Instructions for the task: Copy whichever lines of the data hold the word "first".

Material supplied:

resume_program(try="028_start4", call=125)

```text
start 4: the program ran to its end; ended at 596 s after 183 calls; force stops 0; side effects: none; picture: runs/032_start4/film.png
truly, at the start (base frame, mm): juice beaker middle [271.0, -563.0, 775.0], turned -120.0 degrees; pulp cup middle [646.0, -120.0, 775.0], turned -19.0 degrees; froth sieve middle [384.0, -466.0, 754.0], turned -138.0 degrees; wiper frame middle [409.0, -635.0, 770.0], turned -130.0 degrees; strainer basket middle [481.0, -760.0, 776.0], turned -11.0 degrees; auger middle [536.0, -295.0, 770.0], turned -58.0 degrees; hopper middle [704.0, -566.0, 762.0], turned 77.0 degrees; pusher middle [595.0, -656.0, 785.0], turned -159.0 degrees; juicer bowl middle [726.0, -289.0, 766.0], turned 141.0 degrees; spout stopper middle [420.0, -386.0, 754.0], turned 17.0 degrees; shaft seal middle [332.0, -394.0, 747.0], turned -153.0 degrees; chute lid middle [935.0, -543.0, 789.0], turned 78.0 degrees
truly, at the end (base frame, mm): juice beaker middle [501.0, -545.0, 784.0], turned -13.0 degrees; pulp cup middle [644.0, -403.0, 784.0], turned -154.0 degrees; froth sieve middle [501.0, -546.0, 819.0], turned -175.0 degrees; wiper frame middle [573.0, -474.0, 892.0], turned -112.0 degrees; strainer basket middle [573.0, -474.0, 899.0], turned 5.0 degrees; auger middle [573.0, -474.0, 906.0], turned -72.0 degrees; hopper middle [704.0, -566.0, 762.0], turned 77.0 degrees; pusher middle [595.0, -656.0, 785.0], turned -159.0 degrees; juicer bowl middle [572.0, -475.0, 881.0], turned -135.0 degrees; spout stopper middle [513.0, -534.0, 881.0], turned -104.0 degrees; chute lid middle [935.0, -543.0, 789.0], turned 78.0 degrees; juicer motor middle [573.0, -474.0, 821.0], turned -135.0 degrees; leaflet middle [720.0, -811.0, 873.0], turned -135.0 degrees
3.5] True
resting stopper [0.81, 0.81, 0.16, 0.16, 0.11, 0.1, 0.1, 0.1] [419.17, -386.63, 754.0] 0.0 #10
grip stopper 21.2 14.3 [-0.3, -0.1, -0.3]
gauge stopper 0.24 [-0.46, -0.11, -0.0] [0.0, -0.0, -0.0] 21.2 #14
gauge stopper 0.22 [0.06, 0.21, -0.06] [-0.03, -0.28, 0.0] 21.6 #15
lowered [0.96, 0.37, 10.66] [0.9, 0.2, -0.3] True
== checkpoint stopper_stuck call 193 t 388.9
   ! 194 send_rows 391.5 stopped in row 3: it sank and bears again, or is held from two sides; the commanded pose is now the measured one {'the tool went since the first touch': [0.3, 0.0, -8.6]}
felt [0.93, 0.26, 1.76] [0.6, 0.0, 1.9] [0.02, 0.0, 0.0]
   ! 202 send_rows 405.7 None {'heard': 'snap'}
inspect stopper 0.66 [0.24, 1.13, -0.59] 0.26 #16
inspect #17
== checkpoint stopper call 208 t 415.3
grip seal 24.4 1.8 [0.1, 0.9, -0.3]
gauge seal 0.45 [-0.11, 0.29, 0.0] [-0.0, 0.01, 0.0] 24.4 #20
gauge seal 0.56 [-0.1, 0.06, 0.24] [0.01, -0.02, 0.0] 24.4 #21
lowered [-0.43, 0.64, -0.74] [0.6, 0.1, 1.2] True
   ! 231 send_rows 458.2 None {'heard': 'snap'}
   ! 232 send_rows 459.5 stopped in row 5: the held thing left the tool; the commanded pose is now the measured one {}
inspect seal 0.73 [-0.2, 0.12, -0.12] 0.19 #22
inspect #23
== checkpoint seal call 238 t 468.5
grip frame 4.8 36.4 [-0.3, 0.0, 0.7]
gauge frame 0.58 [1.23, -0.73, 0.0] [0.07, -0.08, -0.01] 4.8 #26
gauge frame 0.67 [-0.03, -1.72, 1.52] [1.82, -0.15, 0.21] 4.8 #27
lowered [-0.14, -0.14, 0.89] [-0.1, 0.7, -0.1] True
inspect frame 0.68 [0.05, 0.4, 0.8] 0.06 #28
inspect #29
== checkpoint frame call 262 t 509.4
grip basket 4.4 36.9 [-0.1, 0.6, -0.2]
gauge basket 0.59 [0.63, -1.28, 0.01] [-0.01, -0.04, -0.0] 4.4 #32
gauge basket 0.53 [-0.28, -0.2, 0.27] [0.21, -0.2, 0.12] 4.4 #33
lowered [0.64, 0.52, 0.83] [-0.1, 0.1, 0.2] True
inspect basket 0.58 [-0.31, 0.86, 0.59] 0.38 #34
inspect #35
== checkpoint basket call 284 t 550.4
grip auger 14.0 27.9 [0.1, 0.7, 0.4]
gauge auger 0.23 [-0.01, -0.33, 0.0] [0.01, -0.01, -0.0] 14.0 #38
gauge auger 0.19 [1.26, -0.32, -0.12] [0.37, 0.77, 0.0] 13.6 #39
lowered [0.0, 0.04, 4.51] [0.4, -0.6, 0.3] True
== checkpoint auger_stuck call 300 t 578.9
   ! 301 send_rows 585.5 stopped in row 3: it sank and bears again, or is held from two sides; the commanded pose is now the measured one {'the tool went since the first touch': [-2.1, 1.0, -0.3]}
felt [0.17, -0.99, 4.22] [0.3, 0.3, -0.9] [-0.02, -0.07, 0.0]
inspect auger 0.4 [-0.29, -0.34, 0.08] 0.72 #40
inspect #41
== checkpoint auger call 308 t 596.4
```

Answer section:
   ! 194 send_rows 391.5 stopped in row 3: it sank and bears again, or is held from two sides; the commanded pose is now the measured one {'the tool went since the first touch': [0.3, 0.0, -8.6]}
   ! 301 send_rows 585.5 stopped in row 3: it sank and bears again, or is held from two sides; the commanded pose is now the measured one {'the tool went since the first touch': [-2.1, 1.0, -0.3]}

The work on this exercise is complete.